Las preguntitas sin tiempo

Inicio estas reflexiones con una pregunta que, deseo, el público lector pueda responderse a sí mismo con total honestidad. ¿En verdad pensábamos que podía cerrarse la “grieta” sobre la base de buenas intenciones, paciencia poco menos que infinita y un constante poner la otra mejilla?

De ser así, el legítimo acto de la esperanza nos arropó en una candidez que, a su vez, nos tabicó los ojos frente a una matriz cultural ideológica que viene desde muy lejos en nuestro país: A la parte reaccionaria dizque antinacional de esa tal “grieta” le encantan las muertes padecidas en el otro bando en pugna. Avalan persecuciones, represiones, se ciegan voluntariamente ante crímenes aberrantes, son permeables a querer creer en mentiras de una banalidad y ramplonería difícil de asimilar, y se nutren de un odio al prójimo que se suele propagar generacionalmente.

¿A esas personas habría que explicarles, cuales corderos entre lobos, cuestiones de pasmosa obviedad, siendo que ellos mismos se niegan tenazmente a reconocer ninguna otra verdad que la que propaga el virus más dañino de nuestra era, que es el de los tanques multimediáticos las 24 horas, tan recurrentemente financiados por fondos buitres y demás instituciones que nada tienen que ver con los más elementales intereses de nuestro país?

El gobierno nacional, valientemente encabezado por Alberto Fernández, en el peor contexto planetario que podría haber afrontado, ¿Piensa seguir subastando la elevadísima popularidad alcanzada, a cachetazo mediático y operaciones judicial-políticas limpias en medio de una pandemia? ¿Está dispuesto a seguir regalando agenda y terreno discursivo a mediocres operadores del establishment, cuyo único recurso real son las chicanas y la protección sincronizada con miembros del poder judicial y alcahuetes periodísticos a sueldo? ¿Insistirán desde el Ejecutivo en una práctica comunicacional llena de baches y cruces públicos hasta entre funcionarios del gobierno, que opaca las positivas medidas –aunque a esta altura, algunas de visible carácter insuficiente- llevadas adelante en estos casi cinco meses de gestión?

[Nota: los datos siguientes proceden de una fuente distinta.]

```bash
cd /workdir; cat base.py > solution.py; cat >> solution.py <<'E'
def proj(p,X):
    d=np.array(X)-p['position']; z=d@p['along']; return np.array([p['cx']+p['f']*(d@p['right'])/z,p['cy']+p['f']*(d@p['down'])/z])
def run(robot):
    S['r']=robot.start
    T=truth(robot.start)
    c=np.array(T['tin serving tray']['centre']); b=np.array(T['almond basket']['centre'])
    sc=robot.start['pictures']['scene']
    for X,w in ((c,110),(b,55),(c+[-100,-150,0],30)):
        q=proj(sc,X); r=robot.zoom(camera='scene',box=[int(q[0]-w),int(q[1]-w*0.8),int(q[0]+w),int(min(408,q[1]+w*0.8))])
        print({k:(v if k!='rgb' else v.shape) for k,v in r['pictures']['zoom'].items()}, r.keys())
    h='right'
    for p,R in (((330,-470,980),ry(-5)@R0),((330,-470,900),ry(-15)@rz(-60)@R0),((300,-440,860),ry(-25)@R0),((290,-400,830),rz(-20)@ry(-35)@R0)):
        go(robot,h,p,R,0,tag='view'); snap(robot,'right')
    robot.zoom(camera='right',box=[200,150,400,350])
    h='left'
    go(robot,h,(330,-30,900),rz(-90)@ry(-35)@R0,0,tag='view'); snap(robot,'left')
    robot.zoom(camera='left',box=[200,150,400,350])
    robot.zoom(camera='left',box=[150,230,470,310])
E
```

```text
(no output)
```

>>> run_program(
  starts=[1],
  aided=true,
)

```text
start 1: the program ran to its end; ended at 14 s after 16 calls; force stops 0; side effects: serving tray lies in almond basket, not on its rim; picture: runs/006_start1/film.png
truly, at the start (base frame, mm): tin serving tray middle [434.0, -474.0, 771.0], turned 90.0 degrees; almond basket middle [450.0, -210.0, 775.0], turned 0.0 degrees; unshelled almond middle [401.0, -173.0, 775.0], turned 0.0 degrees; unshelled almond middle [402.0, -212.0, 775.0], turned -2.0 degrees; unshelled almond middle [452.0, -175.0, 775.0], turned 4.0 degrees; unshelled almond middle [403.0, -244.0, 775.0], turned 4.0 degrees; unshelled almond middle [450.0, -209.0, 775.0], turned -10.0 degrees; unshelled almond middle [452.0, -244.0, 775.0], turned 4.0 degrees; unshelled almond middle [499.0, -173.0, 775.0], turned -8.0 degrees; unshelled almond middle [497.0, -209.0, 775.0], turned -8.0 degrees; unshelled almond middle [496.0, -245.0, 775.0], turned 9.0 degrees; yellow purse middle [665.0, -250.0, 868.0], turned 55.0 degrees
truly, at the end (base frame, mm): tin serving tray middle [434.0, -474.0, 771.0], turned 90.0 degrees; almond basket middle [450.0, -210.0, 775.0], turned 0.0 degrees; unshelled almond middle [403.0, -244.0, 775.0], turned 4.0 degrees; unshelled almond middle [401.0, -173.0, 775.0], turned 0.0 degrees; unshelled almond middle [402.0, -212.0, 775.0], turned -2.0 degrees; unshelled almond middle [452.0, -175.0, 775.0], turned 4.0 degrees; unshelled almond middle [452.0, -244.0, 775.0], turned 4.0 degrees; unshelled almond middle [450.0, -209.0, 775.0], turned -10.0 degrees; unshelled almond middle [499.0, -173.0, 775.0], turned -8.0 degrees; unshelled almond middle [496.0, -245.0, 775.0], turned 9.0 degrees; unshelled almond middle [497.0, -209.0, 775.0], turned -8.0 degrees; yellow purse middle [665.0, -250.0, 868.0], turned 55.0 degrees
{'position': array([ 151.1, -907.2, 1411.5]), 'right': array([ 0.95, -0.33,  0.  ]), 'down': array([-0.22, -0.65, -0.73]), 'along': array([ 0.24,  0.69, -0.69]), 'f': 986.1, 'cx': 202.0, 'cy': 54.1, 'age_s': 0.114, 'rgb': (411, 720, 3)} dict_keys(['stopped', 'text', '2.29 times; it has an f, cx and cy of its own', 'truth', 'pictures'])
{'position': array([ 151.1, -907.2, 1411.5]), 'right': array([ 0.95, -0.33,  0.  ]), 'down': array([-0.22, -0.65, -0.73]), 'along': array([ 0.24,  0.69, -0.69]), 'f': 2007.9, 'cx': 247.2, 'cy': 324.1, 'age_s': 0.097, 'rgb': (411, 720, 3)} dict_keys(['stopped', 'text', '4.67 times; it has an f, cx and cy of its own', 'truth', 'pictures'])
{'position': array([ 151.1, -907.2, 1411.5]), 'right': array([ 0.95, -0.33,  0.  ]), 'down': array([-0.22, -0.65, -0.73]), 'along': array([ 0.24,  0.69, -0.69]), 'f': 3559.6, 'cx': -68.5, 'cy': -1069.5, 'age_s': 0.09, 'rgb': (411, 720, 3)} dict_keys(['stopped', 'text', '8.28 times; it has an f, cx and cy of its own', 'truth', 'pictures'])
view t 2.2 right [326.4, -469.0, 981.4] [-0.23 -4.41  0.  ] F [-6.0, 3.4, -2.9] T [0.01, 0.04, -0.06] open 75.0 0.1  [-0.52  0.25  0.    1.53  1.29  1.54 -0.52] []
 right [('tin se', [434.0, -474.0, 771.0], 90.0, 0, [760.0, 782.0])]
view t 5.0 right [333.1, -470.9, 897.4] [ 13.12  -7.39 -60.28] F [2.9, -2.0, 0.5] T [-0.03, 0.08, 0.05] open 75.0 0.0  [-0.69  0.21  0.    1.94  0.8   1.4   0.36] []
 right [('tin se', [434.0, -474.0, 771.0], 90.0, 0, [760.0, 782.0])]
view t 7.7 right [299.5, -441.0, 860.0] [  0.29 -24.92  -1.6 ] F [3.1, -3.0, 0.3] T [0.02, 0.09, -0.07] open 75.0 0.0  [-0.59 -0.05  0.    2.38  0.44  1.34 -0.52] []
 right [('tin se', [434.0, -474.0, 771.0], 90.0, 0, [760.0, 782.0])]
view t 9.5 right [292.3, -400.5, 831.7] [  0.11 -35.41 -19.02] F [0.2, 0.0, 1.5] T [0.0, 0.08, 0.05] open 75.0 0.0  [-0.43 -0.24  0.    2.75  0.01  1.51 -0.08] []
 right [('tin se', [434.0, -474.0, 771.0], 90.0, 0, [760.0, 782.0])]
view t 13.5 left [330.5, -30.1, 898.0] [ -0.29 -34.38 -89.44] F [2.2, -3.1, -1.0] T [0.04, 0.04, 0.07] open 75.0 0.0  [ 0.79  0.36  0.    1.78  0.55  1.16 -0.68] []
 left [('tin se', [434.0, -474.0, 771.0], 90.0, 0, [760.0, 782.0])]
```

Apresurados y retardatarios

Mucho he leído y escuchado durante las últimas semanas sobre aquello de “apresurados y retardatarios”.  Lo cierto es que, si en un contexto excepcional como el que estamos atravesando, reclamar una salida hacia adelante con mayor contundencia efectiva, que implique un gravamen fijo a las grandes fortunas, un impulso inmediato para “aguantar” el empleo que va quedando, y desarrollar prontas políticas para sumar fuentes de trabajo de acá a fin de este año; si por aplaudir la negociación de la deuda externa, pero poner el ojo en la muy cuestionable concesión recientemente realizada a favor de la venta y producción de glifosato en nuestro país; si, en definitiva, exigirle a un gobierno que alza las banderas de lo nacional y popular, que avance con decisión en honrar las mejores tradiciones  soberanas del justicialismo, aunque ello implique enardecer a opositores y extremar esa “grieta” que ellos mismos se obstinan en alimentar a diario; si frente a todos esos reclamos, hay quienes nos tildan de “apresurados”, pues bien, sólo resta advertirles: los retardatarios no son tal cosa. En verdad, pecan de conservadores. Y ese es otro cantar.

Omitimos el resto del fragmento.